When authorities ordered a lockdown on nonessential businesses, the Vermas rushed to unload their stock, selling flowers to regular customers for just a few cents.
The money they got amounted to “nothing,” Mahesh said as the couple closed down the stall, covered beneath a blue tarp.
India has the world’s largest population of extremely poor people: 176 million living on less than $1.90 a day, according to the World Bank.
As of 2019, India had halved its poverty rate over the previous 15 years, fueled by growth topping 7% annually, but the crisis is expected to set that back. Economic activity in the country has fallen by 70%, according to French bank Société Générale.
Much of that activity was powered by workers in the informal sector — rickshaw drivers, housekeepers, farm hands, shoeshiners and modest entrepreneurs like the Vermas — who make up 85% of India’s labor force and now find themselves indefinitely sidelined.

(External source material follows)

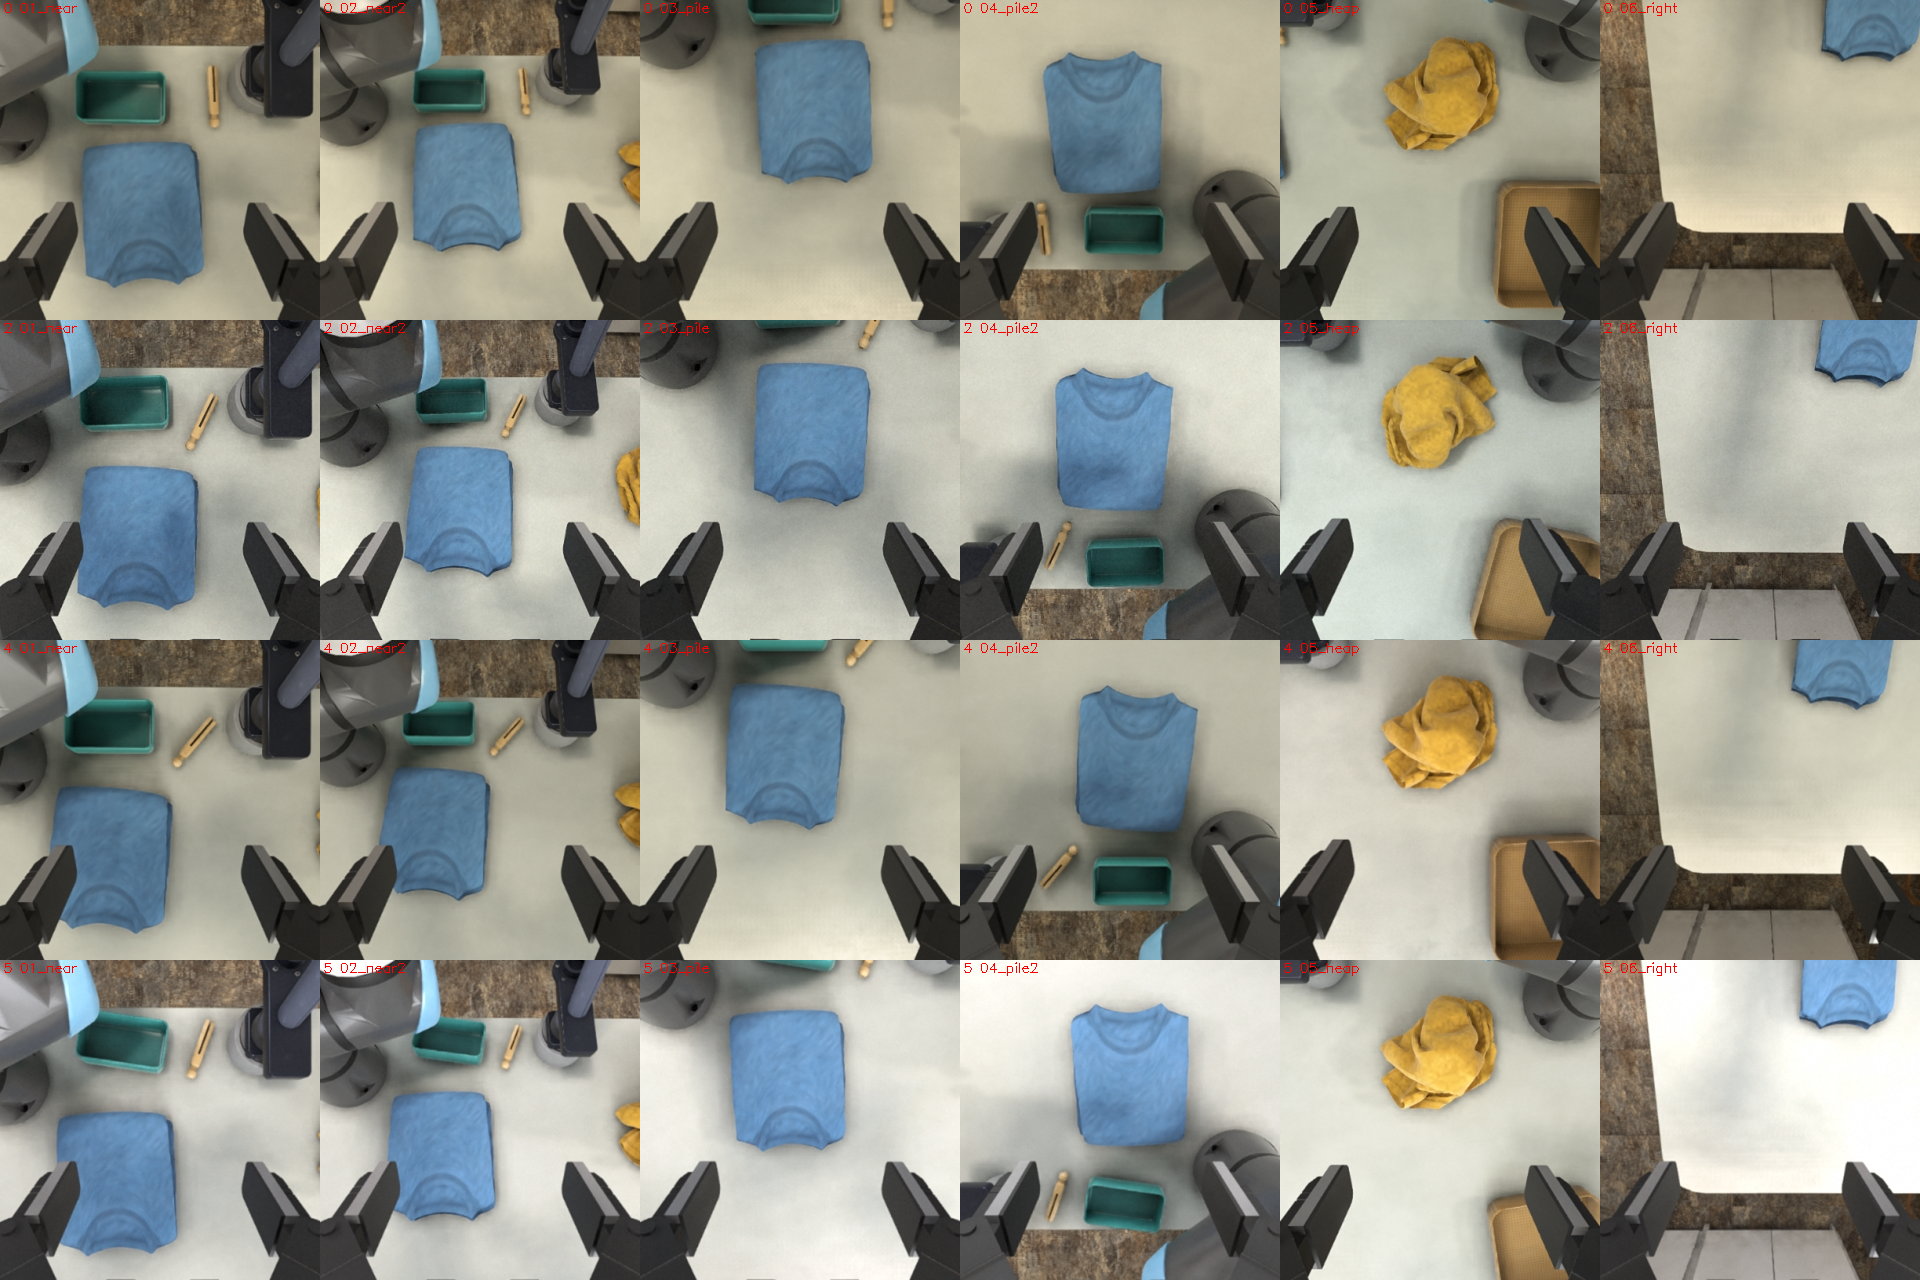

The Vermas and their five children, ages 8 through 20, were already living hand to mouth before the coronavirus. Now they’ve canceled their cable TV — a small luxury that to them represented success — and are limited to eating mostly potato-based dishes.
“We cannot have food like we used to have,” Gita said.
The couple feared they’d run out of cash and food before the scheduled end of the lockdown May 18, so they took a small loan from friends to convert the flower stall into a bread and milk shop — the kind of business the government has deemed essential and thus exempt from the shutdown.